Re: supportedInterfaceOrientations in Swift
Re: supportedInterfaceOrientations in Swift
- Subject: Re: supportedInterfaceOrientations in Swift
- From: Greg Parker <email@hidden>
- Date: Thu, 19 Jun 2014 14:04:12 -0700
> On Jun 19, 2014, at 2:23 AM, Roland King <email@hidden> wrote:
>
> I'm overriding supportedInterfaceOrientations in my view controller because I want it to return Portrait + PortraitUpsideDown, and on iPhone PortraitUpsideDown is not included in the standard return.
>
> The Objective-C method would look something like this
>
> -(NSUInteger)supportedInterfaceOrientations
> {
> return UIInterfaceOrientationMaskPortrait | UIInterfaceOrientationMaskPortraitUpsideDown;
> }
>
> Swift has stubbed out the method thus
>
> override func supportedInterfaceOrientations() -> Int
> {
> }
>
> which makes some sense. I'm tripping over myself trying however to return the correct Int without casting my casts to casts of casts.
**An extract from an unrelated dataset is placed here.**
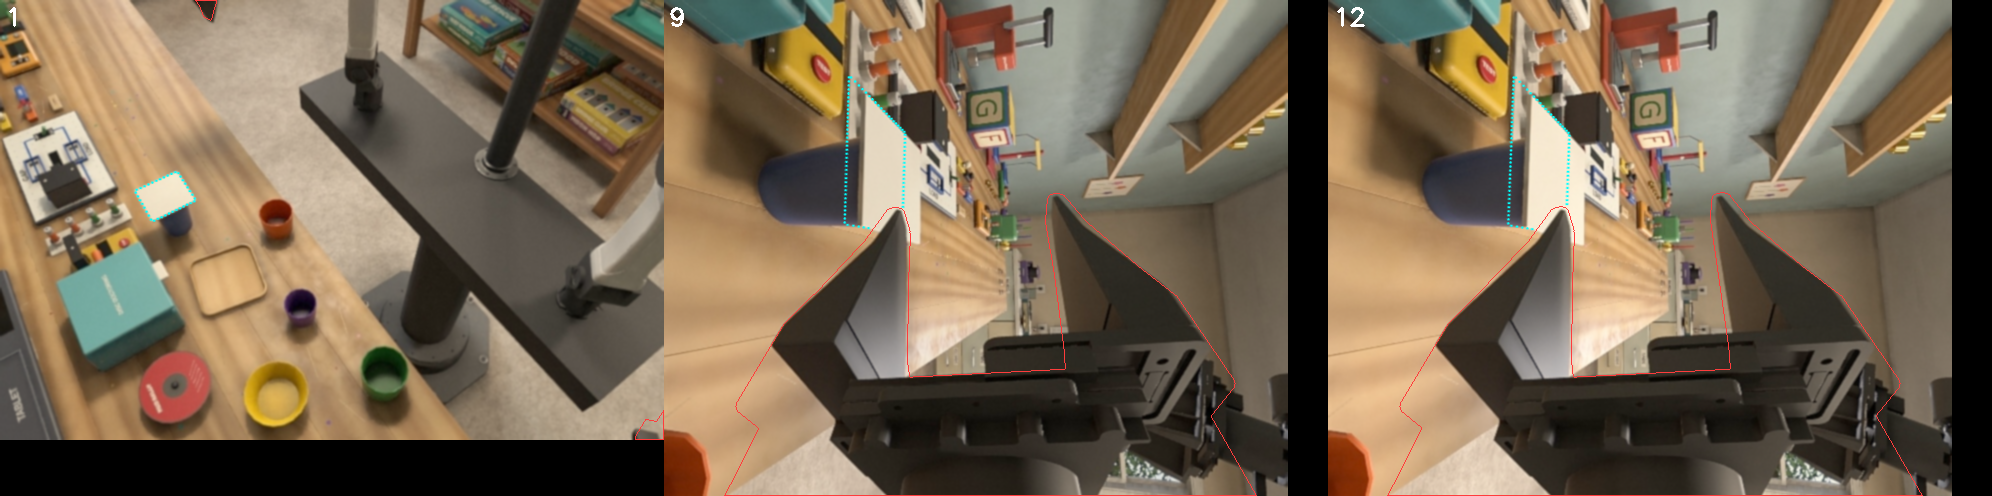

Please file a bug report. -supportedInterfaceOrientations should be declared to return UIInterfaceOrientationMask, not Int. This sort of loose typing works in C but not in Swift.
> UIInterfaceOrientationMask is a struct with a number of Type properties, so you can write
>
> UIInterfaceOrientationMask.Portrait
>
> to get its value however that's a struct so you need to ask for the 'value' property, which is defined to return a UInt and seems to do the same as toRaw(). Trying to return UIInterfaceOrientationMask.Portrait.value however gives the error
>
> 'NSNumber is not a subtype of Int'
>
> Odd as I thought UInt was a basic type like Int, but clearly it's an NSNumber.
UInt is just as basic as Int and is unrelated to NSNumber. The error message is incorrect (it's a known bug). I think the problem was that .value returns UInt and your method returns Int.
> A bit of luck with autocompletion threw up the asSigned() method, which seems to do the same as constructing an Int using Int( .. )
>
> That appears to work but the final line is now
>
> return UIInterfaceOrientationMask.Portrait.value.asSigned() + UIInterfaceOrientationMask.PortraitUpsideDown.value.asSigned()
>
> Surely there's something a little less unwieldy, anyone have something? Or is this just a case where Swift's strong typing meets Cocoa's C background and ends up in knots?
>
> Roland
>
> PS in the course of trying things out I tried various ways of initializing a UInt and failed dismally often with evil stack traces in the console.
>
> var a : Int = 123
> var b : UInt = 123 // fail
> var c : UInt = a // fail
> var d : UInt = UInt( a ) // fail
The last should work assuming `a` is not negative.